Because of shooting in the prisons, different sections in the film were given separate color treatment. Kukunoor explains this by highlighting the fact that "in prisons, the only source available to them in the nights is the moonlight. One or two lone bulbs burn here and there." To ensure appropriateness of this scene, Kukunoor used shades of grey and blue deliberately.

== Release ==
In November 2002, the film premiered at the Kolkata Film Festival. After having been screened at the Indian Film Festival of Los Angeles, where it was well received, the film was screened at the Commonwealth Festival at Manchester, where it was the gala presentation and it was nominated as one of top five films the festival's audience loved. At a special screening in Mumbai's Sterling Cinema a few days before its commercial release, 800 attendees gave the film a standing ovation. A similar response was seen at a New Delhi theatre while the film was being screened as a part of the CineMaya Film Fest. The response from the initial screening prompted the organizers to include an additional screening to the festival itinerary.

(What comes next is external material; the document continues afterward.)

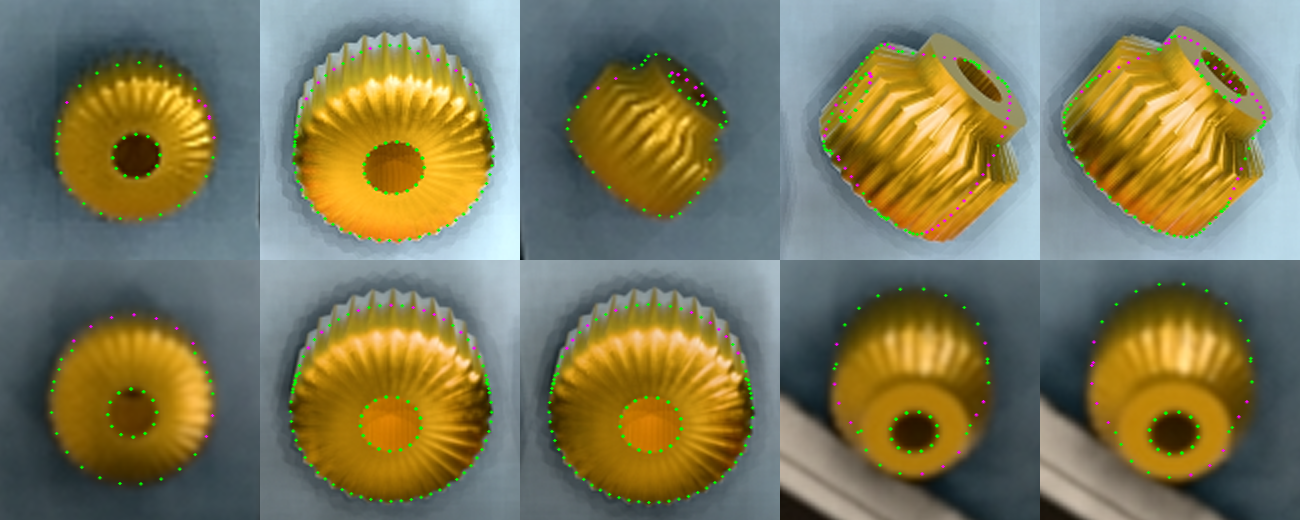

The film was to have its commercial release immediately after the screenings at different film festivals in November 2002. However it got delayed because the producers took time in trying to coordinate a simultaneous release in Indian and the international markets.

== Reception ==
Taran Adarsh found the depiction of the lives of prisoners to be realistic. He speaks high about the well-written script that were enacted and executed well in the film. Adarsh highlights the scene where Chandrika (played by Chawla) confronts her husband to be the best cinematic sequences of that time. While applauding Kukunoor for treating the subject with care, Adarsh felt that the film would only attract intelligent audiences who would choose to watch it on a DVD. In his review, he gives a special mention to Ajayan Vincent's cinematography by saying that the settings looked real. The Hindu, in its review, said:
A story that is nevertheless unusual and gripping. But you may not really agree with the way it ends. Touches of irony, in an otherwise grim situation, give this film its element of faint chuckles.

The review adds that if the film succeeds commercially, then it is a true triumph for Indian cinema. The review by Rediff.com spoke highly about Kukunoor's strength in dealing with a genre that is not often dealt by Bollywood filmmakers. Vincent's cinematography and the background score of Salim–Sulaiman were regarded highly. The review also appreciates the performance of Naseeruddin Shah by calling him a "scene-stealer." American entertainment weekly, Variety, said in its review that Kukunoor's story, with its twists, would impress an American filmmaking fan of Indian cinema. However the reviewer, Robert Koehler, felt that the climax of the film was "a desperate, showbiz move to dazzle audiences regardless of how much sense it makes." Koehler speaks high about Shah's "fascinating portrait of the classic trickster archetype." His review also highlights Vincent's cinematography to be a distinguishable asset to Kukunoor's fine filmmaking abilities.